視線を向けるとシャーフ陛下が立っていた。

「ルクス殿下。もしよろしければ、もう数日滞在していってはどうだ? 羊国は、猫獣人自治区を国家として承認することを前向きに検討している。少し、話がしたいんだ」
「――!! ありがとうございます」

嬉しい申し出だったので僕は即答した。その時の僕は、後数日で発情期が来ることはすっかり忘れていた。忘れていたのだ……。

僕は羊国で、これまでに食べたことのないほどの美味しい料理を振舞われ、きたことのないほどの高級な衣類をあてがわれ、いたれりつくせりの日々を送り、毎夜ふかふかのベッドで眠った。そうして三日が経ち、五日が経ち、一週間が――……

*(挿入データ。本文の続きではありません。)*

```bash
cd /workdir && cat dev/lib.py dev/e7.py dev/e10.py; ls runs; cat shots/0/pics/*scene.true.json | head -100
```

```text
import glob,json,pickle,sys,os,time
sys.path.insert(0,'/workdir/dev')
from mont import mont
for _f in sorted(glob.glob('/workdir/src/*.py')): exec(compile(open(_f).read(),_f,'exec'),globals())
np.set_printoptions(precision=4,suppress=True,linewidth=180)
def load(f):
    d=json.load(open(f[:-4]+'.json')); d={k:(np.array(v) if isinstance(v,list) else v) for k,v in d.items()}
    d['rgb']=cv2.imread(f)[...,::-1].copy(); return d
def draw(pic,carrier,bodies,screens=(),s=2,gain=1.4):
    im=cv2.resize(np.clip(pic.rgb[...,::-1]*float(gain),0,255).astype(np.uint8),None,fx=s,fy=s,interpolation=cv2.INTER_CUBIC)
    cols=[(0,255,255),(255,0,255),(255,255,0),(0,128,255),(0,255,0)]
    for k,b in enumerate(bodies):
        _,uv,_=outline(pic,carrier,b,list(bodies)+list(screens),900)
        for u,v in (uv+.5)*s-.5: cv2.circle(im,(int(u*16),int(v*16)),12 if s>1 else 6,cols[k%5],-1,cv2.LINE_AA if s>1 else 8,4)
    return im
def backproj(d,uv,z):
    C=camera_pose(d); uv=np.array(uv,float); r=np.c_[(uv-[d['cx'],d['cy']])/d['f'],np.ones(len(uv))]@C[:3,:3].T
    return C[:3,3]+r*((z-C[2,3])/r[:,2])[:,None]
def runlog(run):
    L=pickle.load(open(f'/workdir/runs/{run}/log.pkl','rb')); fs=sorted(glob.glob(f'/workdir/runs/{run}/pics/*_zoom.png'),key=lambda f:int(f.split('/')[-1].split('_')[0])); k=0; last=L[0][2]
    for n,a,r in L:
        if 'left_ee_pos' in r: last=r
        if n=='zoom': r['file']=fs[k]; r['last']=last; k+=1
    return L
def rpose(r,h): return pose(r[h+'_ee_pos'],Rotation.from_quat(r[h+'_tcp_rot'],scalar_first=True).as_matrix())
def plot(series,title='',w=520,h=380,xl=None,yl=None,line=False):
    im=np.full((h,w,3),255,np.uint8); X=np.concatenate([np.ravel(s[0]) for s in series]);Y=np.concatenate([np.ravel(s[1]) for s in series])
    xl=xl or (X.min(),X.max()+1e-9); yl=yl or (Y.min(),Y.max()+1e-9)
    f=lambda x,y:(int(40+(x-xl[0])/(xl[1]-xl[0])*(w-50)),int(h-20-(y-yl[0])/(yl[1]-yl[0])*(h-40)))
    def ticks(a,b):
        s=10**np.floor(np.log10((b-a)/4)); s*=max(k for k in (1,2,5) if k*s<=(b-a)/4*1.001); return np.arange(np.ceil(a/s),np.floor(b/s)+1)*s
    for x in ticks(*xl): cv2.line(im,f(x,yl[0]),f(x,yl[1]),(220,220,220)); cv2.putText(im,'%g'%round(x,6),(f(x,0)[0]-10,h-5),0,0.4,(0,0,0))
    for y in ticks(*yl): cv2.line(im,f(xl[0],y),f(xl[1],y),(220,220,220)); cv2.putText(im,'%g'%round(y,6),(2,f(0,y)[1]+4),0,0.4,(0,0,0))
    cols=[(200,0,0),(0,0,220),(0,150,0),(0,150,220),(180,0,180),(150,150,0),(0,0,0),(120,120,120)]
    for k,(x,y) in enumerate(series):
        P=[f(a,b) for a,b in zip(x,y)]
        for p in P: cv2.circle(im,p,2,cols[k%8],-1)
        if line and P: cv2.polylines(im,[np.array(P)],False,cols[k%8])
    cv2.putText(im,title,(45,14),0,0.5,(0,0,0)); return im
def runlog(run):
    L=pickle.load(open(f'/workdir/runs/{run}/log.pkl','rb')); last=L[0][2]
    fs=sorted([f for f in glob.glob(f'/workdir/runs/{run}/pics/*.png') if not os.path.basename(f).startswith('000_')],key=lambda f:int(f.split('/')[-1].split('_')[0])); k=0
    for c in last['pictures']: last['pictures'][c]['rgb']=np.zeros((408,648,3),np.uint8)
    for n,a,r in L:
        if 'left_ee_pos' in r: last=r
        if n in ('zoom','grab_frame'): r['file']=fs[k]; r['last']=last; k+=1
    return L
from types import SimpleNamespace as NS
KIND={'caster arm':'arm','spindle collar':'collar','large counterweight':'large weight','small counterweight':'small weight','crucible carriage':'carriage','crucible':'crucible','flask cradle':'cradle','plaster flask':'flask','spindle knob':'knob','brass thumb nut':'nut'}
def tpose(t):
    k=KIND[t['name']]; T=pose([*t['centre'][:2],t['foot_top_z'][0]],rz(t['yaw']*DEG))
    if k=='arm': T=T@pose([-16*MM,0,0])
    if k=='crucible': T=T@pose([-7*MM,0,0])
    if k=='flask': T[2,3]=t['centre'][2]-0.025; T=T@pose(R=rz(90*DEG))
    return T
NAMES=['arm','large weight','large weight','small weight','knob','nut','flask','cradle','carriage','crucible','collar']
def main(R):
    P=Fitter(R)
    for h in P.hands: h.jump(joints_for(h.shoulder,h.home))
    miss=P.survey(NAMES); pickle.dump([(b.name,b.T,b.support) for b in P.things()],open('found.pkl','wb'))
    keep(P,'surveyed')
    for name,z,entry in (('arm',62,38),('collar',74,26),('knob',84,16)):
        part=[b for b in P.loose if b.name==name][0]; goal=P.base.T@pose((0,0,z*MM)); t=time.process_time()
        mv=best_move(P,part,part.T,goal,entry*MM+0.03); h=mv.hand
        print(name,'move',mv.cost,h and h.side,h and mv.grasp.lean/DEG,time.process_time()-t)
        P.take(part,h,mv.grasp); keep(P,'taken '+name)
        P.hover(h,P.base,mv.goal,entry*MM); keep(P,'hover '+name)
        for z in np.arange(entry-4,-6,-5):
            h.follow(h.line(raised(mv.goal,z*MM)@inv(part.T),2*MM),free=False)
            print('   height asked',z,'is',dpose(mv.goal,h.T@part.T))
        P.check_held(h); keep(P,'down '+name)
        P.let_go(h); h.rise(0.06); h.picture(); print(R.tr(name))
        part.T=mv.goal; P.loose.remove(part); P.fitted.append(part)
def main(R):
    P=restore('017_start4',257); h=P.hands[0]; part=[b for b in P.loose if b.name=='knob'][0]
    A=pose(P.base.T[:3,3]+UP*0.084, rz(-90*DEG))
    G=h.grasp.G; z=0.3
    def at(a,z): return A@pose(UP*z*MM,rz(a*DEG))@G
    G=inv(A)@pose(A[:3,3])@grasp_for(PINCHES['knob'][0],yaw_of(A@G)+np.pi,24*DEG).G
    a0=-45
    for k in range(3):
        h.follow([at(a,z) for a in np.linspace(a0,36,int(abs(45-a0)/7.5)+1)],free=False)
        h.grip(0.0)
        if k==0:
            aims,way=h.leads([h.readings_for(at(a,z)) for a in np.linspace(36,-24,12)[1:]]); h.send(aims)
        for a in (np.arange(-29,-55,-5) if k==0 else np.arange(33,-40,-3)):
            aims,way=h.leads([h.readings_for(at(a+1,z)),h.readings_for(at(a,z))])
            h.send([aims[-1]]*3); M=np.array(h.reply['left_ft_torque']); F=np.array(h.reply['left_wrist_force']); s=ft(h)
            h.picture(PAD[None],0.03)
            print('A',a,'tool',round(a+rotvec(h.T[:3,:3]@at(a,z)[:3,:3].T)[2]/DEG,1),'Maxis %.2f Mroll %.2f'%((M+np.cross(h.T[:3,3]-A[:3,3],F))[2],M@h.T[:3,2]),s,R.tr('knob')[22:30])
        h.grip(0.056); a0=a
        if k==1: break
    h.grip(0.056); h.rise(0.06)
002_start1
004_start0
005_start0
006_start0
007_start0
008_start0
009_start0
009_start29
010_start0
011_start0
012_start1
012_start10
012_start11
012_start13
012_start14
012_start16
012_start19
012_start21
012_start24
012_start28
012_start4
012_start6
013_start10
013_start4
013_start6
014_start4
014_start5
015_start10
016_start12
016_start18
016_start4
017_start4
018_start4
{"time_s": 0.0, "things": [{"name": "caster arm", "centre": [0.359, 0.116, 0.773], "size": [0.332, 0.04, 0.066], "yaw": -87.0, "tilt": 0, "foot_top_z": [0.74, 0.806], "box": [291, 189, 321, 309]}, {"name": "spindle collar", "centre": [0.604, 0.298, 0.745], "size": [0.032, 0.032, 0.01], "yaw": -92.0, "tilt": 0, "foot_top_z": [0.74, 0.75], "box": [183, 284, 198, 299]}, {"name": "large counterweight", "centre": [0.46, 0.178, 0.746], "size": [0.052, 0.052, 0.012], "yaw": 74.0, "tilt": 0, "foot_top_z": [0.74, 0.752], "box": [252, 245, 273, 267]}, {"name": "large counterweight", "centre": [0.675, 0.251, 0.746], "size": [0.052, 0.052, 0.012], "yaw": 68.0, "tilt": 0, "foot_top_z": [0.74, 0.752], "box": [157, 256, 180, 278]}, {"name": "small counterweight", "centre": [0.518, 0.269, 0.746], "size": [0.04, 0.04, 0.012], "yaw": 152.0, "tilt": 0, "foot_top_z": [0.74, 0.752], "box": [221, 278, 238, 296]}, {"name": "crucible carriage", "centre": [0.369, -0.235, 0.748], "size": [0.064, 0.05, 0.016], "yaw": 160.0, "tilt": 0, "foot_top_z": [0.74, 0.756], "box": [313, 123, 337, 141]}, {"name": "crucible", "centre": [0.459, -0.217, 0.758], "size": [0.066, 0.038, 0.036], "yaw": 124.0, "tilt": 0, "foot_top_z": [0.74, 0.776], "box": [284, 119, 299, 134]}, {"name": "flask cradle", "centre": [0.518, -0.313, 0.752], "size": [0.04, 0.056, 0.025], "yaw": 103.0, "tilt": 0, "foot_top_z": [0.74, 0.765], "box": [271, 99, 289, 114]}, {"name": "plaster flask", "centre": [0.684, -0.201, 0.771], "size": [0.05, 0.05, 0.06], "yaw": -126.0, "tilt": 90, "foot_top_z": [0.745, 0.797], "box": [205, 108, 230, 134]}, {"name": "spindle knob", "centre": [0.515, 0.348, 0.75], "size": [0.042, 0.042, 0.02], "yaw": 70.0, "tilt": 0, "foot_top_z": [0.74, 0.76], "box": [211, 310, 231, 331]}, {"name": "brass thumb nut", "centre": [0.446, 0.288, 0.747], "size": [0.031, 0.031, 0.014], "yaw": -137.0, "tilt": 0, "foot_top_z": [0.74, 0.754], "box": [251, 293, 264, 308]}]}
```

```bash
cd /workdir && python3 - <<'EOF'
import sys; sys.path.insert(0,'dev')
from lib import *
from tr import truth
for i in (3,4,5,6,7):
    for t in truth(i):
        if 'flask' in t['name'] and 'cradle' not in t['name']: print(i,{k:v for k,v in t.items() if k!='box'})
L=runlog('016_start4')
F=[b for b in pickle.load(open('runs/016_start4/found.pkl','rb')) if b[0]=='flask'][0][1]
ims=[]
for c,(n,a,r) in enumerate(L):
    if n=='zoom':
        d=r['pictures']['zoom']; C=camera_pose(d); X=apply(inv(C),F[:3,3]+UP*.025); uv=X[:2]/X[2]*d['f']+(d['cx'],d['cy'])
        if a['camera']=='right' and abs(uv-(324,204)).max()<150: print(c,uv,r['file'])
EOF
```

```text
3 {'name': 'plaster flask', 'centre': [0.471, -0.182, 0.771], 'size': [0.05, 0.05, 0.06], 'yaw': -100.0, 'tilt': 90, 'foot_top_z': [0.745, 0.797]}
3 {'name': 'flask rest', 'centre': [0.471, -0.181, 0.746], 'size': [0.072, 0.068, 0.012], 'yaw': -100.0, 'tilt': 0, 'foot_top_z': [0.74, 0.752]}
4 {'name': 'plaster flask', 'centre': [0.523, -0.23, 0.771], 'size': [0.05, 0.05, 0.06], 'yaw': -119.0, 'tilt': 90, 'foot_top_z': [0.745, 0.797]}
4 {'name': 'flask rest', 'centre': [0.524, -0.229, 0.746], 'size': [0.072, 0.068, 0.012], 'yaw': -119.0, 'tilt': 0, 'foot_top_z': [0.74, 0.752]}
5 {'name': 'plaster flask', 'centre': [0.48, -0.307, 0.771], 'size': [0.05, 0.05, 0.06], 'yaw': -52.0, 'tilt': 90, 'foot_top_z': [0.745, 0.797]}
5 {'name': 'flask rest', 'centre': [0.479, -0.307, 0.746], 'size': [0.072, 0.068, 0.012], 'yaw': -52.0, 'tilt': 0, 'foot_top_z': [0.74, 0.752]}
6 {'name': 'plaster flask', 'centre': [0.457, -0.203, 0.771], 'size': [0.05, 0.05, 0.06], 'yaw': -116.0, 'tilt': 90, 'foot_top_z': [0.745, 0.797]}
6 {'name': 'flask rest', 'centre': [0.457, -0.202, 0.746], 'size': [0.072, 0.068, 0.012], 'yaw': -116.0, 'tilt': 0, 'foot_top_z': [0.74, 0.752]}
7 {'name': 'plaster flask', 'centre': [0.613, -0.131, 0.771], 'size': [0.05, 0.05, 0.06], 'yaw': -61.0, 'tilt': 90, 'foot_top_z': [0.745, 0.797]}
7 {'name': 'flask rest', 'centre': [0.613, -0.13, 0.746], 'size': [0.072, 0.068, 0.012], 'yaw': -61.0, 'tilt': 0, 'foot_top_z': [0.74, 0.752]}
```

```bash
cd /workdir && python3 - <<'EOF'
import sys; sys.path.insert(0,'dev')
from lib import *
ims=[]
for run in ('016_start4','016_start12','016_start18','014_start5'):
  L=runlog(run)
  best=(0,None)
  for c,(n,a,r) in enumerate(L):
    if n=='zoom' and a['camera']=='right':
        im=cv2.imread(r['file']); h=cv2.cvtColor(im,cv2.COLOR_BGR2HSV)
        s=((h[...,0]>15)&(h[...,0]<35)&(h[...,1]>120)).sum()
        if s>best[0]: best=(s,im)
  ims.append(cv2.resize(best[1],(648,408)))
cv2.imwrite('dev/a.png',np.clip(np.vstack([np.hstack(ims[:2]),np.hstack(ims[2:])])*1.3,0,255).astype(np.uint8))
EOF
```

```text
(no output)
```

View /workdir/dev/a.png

「シャーフ陛下……あ、あの、僕そろそろ帰らないと……」
「何故だ?」

僕をギュッと抱きしめながら陛下が首をかしげた。
最近陛下は、逐一僕を抱きしめる。
なぜって……僕の発情期が始まってしまうからだ。発情期が始まっても他国にいていいのは、婚姻している場合に限る。そして僕とシャーフ陛下は夫婦じゃない。確かに猫獣人は男でも他種族でも子供を作れるけれども、そして子供なんかできなくてもこの大陸では同性婚が盛んだけれども(子供が生まれる数が多すぎるのだ)、僕は別にお嫁さんでもお婿さんでもないのだ。
だから、なんだかいうのが恥ずかしかったけれど、意を決して告げる。

「は、発情期が来るので」

実際もうきかかっている。ここ二日ほど、僕は次第に体に熱が溜まっていくのを実感していた。このままじゃ、せっかく友好関係を結べそうな羊国で、僕は発情した姿を見せてしまう。それだけは避けなければならない。

「構わない」
「――え?」
「俺は殿下に一目ぼれしてしまったんだ。話せば話すほど、性格も好きで、すべてが好きになっていく。どうかこの国にずっといてくれ」
「いえ、え?」
「俺の正妃になってほしいんだ。決して苦労はさせない」
「ま、待ってください……」
「猫獣人自治区の母君と姉君には、既に了承を得ている」
「え」
「あとは君の返事を待つだけだったんだ。ルクス――というよりも、悪いんだけどな、発情期を待たせてもらっていたんだ。どうしても帰らせたくなくてな」
「な」
「発情期に体を交わせばそれは婚姻と同義だ。少なくともこの羊国では」

僕はちょっと、何を言われているのか上手く分からなくて、頭部についた猫耳と、しっぽをふるわせてしまったのだった。